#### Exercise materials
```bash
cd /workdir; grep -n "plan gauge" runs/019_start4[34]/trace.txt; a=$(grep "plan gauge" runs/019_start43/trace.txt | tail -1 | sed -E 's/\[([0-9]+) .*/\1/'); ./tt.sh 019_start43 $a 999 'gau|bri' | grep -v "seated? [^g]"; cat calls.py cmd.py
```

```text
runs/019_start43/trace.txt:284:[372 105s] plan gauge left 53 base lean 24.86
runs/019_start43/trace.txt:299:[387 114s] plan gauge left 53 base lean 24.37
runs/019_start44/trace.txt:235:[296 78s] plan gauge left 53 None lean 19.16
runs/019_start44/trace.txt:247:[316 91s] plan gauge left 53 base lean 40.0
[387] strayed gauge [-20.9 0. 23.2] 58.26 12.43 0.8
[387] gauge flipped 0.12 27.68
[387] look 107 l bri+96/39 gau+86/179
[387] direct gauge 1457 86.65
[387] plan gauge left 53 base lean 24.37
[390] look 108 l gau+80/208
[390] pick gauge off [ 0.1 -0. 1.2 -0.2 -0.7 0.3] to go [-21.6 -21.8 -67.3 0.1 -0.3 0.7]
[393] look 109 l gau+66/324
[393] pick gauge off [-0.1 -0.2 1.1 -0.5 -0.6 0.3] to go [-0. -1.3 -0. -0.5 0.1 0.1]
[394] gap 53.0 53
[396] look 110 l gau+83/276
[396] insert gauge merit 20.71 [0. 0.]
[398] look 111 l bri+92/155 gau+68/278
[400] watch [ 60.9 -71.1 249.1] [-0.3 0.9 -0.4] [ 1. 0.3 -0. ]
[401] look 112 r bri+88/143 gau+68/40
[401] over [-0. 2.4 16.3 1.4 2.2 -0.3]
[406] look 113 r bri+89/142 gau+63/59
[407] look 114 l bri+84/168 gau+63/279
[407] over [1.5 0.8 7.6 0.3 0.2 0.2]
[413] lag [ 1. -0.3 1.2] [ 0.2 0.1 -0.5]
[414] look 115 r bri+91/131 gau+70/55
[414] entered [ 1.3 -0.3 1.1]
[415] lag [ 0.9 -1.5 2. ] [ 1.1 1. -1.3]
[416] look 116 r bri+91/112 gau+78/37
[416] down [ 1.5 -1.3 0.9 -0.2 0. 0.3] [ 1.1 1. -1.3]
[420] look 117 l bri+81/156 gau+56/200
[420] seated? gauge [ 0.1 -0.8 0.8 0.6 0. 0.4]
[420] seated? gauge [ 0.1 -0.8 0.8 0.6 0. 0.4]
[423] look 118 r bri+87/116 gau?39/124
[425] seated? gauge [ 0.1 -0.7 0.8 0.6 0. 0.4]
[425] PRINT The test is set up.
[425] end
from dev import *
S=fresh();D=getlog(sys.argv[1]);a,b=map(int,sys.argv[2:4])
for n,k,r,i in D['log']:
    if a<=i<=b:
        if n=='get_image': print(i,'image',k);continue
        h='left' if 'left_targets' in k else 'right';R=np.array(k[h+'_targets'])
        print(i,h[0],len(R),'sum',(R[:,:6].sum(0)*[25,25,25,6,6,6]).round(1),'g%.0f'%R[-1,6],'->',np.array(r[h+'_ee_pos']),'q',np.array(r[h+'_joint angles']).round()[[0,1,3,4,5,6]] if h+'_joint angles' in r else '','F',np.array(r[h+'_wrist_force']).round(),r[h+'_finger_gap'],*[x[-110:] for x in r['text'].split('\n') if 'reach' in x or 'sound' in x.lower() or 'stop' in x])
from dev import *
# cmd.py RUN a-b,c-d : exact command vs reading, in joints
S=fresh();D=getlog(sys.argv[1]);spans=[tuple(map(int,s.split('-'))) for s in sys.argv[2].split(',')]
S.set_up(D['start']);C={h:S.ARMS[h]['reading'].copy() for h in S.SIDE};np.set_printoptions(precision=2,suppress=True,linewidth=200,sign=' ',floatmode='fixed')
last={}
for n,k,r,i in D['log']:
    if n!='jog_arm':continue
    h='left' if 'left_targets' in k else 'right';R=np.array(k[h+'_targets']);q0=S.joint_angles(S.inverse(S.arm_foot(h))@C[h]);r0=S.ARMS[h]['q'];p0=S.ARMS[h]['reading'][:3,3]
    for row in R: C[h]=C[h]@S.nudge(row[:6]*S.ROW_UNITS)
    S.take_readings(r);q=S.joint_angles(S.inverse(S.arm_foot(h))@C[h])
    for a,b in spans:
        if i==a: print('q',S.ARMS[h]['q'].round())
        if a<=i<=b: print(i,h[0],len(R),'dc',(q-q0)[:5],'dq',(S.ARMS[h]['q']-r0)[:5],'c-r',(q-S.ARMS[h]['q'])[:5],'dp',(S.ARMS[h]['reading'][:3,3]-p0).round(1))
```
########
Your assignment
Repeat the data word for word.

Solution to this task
```bash
cd /workdir; grep -n "plan gauge" runs/019_start4[34]/trace.txt; a=$(grep "plan gauge" runs/019_start43/trace.txt | tail -1 | sed -E 's/\[([0-9]+) .*/\1/'); ./tt.sh 019_start43 $a 999 'gau|bri' | grep -v "seated? [^g]"; cat calls.py cmd.py
```

```text
runs/019_start43/trace.txt:284:[372 105s] plan gauge left 53 base lean 24.86
runs/019_start43/trace.txt:299:[387 114s] plan gauge left 53 base lean 24.37
runs/019_start44/trace.txt:235:[296 78s] plan gauge left 53 None lean 19.16
runs/019_start44/trace.txt:247:[316 91s] plan gauge left 53 base lean 40.0
[387] strayed gauge [-20.9 0. 23.2] 58.26 12.43 0.8
[387] gauge flipped 0.12 27.68
[387] look 107 l bri+96/39 gau+86/179
[387] direct gauge 1457 86.65
[387] plan gauge left 53 base lean 24.37
[390] look 108 l gau+80/208
[390] pick gauge off [ 0.1 -0. 1.2 -0.2 -0.7 0.3] to go [-21.6 -21.8 -67.3 0.1 -0.3 0.7]
[393] look 109 l gau+66/324
[393] pick gauge off [-0.1 -0.2 1.1 -0.5 -0.6 0.3] to go [-0. -1.3 -0. -0.5 0.1 0.1]
[394] gap 53.0 53
[396] look 110 l gau+83/276
[396] insert gauge merit 20.71 [0. 0.]
[398] look 111 l bri+92/155 gau+68/278
[400] watch [ 60.9 -71.1 249.1] [-0.3 0.9 -0.4] [ 1. 0.3 -0. ]
[401] look 112 r bri+88/143 gau+68/40
[401] over [-0. 2.4 16.3 1.4 2.2 -0.3]
[406] look 113 r bri+89/142 gau+63/59
[407] look 114 l bri+84/168 gau+63/279
[407] over [1.5 0.8 7.6 0.3 0.2 0.2]
[413] lag [ 1. -0.3 1.2] [ 0.2 0.1 -0.5]
[414] look 115 r bri+91/131 gau+70/55
[414] entered [ 1.3 -0.3 1.1]
[415] lag [ 0.9 -1.5 2. ] [ 1.1 1. -1.3]
[416] look 116 r bri+91/112 gau+78/37
[416] down [ 1.5 -1.3 0.9 -0.2 0. 0.3] [ 1.1 1. -1.3]
[420] look 117 l bri+81/156 gau+56/200
[420] seated? gauge [ 0.1 -0.8 0.8 0.6 0. 0.4]
[420] seated? gauge [ 0.1 -0.8 0.8 0.6 0. 0.4]
[423] look 118 r bri+87/116 gau?39/124
[425] seated? gauge [ 0.1 -0.7 0.8 0.6 0. 0.4]
[425] PRINT The test is set up.
[425] end
from dev import *
S=fresh();D=getlog(sys.argv[1]);a,b=map(int,sys.argv[2:4])
for n,k,r,i in D['log']:
    if a<=i<=b:
        if n=='get_image': print(i,'image',k);continue
        h='left' if 'left_targets' in k else 'right';R=np.array(k[h+'_targets'])
        print(i,h[0],len(R),'sum',(R[:,:6].sum(0)*[25,25,25,6,6,6]).round(1),'g%.0f'%R[-1,6],'->',np.array(r[h+'_ee_pos']),'q',np.array(r[h+'_joint angles']).round()[[0,1,3,4,5,6]] if h+'_joint angles' in r else '','F',np.array(r[h+'_wrist_force']).round(),r[h+'_finger_gap'],*[x[-110:] for x in r['text'].split('\n') if 'reach' in x or 'sound' in x.lower() or 'stop' in x])
from dev import *
# cmd.py RUN a-b,c-d : exact command vs reading, in joints
S=fresh();D=getlog(sys.argv[1]);spans=[tuple(map(int,s.split('-'))) for s in sys.argv[2].split(',')]
S.set_up(D['start']);C={h:S.ARMS[h]['reading'].copy() for h in S.SIDE};np.set_printoptions(precision=2,suppress=True,linewidth=200,sign=' ',floatmode='fixed')
last={}
for n,k,r,i in D['log']:
    if n!='jog_arm':continue
    h='left' if 'left_targets' in k else 'right';R=np.array(k[h+'_targets']);q0=S.joint_angles(S.inverse(S.arm_foot(h))@C[h]);r0=S.ARMS[h]['q'];p0=S.ARMS[h]['reading'][:3,3]
    for row in R: C[h]=C[h]@S.nudge(row[:6]*S.ROW_UNITS)
    S.take_readings(r);q=S.joint_angles(S.inverse(S.arm_foot(h))@C[h])
    for a,b in spans:
        if i==a: print('q',S.ARMS[h]['q'].round())
        if a<=i<=b: print(i,h[0],len(R),'dc',(q-q0)[:5],'dq',(S.ARMS[h]['q']-r0)[:5],'c-r',(q-S.ARMS[h]['q'])[:5],'dp',(S.ARMS[h]['reading'][:3,3]-p0).round(1))
```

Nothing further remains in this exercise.